We grew up watching siblings in movies like Hum Saath Saath Hain and when every single time Salman would respectfully address Mohnish Behl as “Bhaiyya”, most of us would probably wonder if siblings like that even exist because for the most part, having a sibling means having a person you can constantly quarrel with.
Even though most Indian families would have the strict of never hitting your elder siblings back, we were notorious for defiance. In spite of all the friction, it was understood that we would always have each other’s backs. And as painful and frustrating the fighting seems back then, it is through this bickering that the bond between siblings strengthens.
Published on Humans of Bombay, the story of this brother and sister is pretty much the same. Being the younger sibling, the brother tried to copy everything his “Didi” would do. So when she went away to boarding school and he would constantly throw a fit while visiting to gain her attention. It was his way of expression.

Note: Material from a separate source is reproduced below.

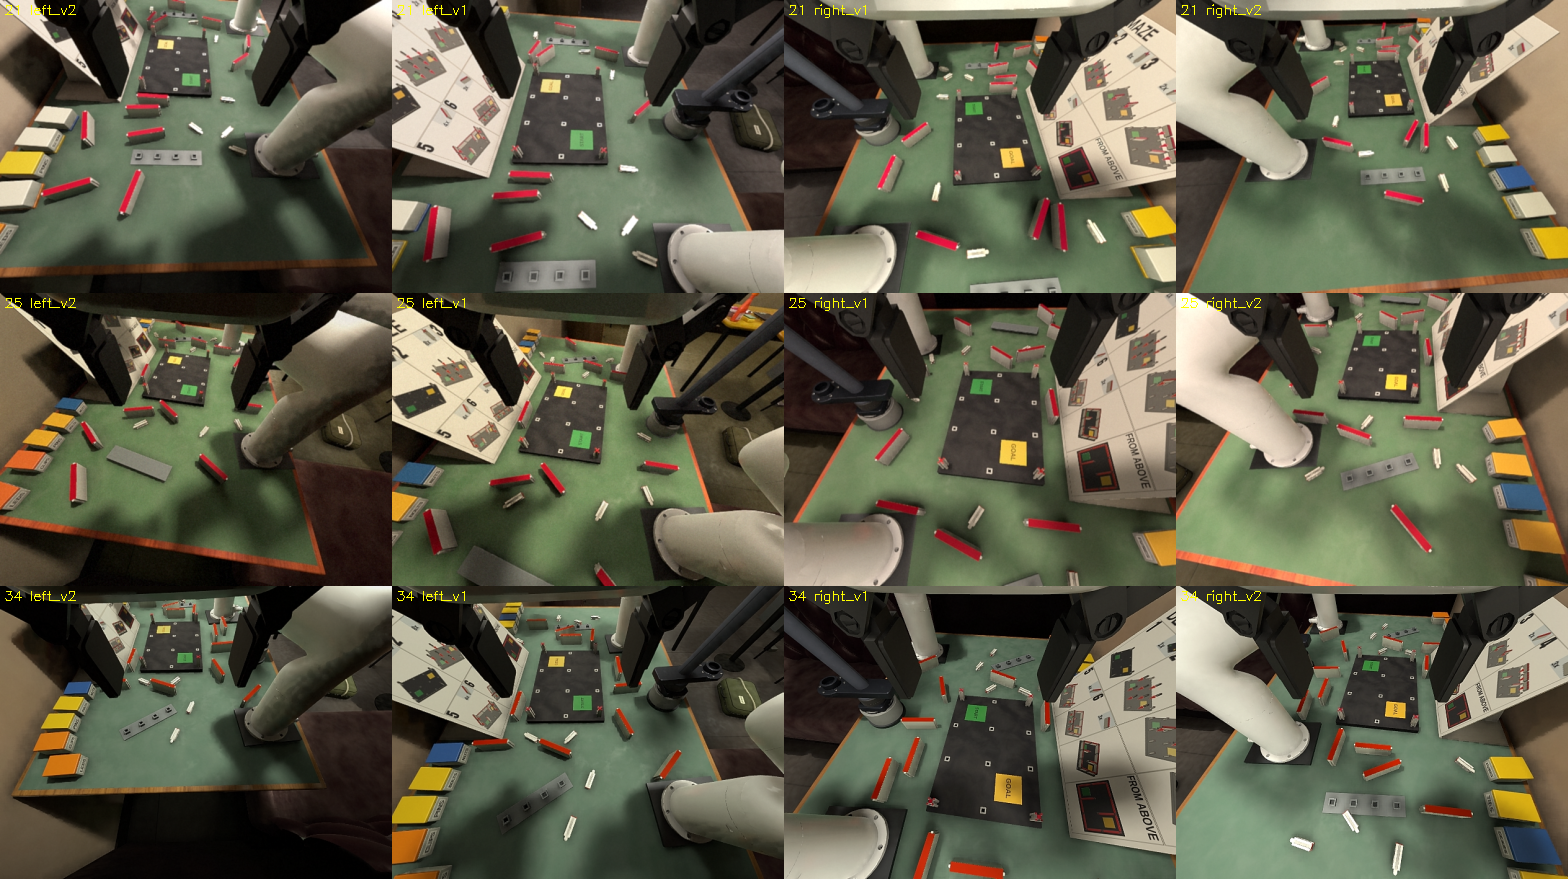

Being the elder, his sister would have to suffer through it all and also stop to care for and protect her brother. “Didi always fought my battles for me, but behind closed doors, she would scream at me and did everything she could to get me back on track,” he says. She helped him grow, pointed him in the right direction every step of the way and even assisted him in his career.
Now, when they are working together, they still fight as they used to. But their relationship remains to be as adorable and pure as it always was.
Read their full story here:
“I was the typical younger sibling, copying everything Didi did…including her artwork. She went off to boarding school when she was just 8, but I missed having her around. I was a troublesome child — whenever I visited her at boarding school, I would create havoc — I would throw water on her friend’s bed, smudge toothpaste here and there…I don’t know, I guess it was for her attention. I loved her the most, but more importantly, she was the only one I was really scared off. My mother would also tell me, ‘you only listen to your sister’ and that’s why more often than not she would bail me out of situations.
I was very reckless — whether it was saying whatever I felt like, or doing whatever it is—- I just didn’t care. That came with a lot of trouble – I got expelled from school twice, I got into a lot of car accidents, went to the police station as a result. Didi always fought my battles for me, but behind closed doors, she would scream at me and did everything she could to get me back on track. She even deferred her university by 6 months, for me. So while we’re always fighting — we still do, she’s always been the only one who believed in me and had faith in me.”
“I hated when people called him ‘useless’ and ‘good for nothing’ because I saw so much potential in him. I would literally pull him out of bed and push him to go out and do something. He was always brimming with ideas and was such a smart kid that I knew he just needed a little bit of direction. One of his ideas was to start a digital magazine…and I loved it! I was his biggest cheerleader and his biggest critic. At 23, he started Homegrown…and I joined him in his venture. Today, we’ve created something special together — we work together and yes, we fight just as much. Very often, before we go into important meetings, we warn them. We tell them that we’re siblings and if they see us getting into a screaming fight or pulling each other’s hair — they shouldn’t be alarmed!
I’m so unbelievably proud of him and how much he’s achieved and I love to show him off — especially to those who thought he wouldn’t do anything with his life. I think the sweetest part of our journey so far is that since the past 3 years, he buys different super hero rakhis and ties ME the rakhi on Rakshabandhan. He says, ‘you’ve protected me all your life, you deserve the rakhi more than me’ and I feel privileged that I have this kind of a relationship with my brother — he’s my whole world.”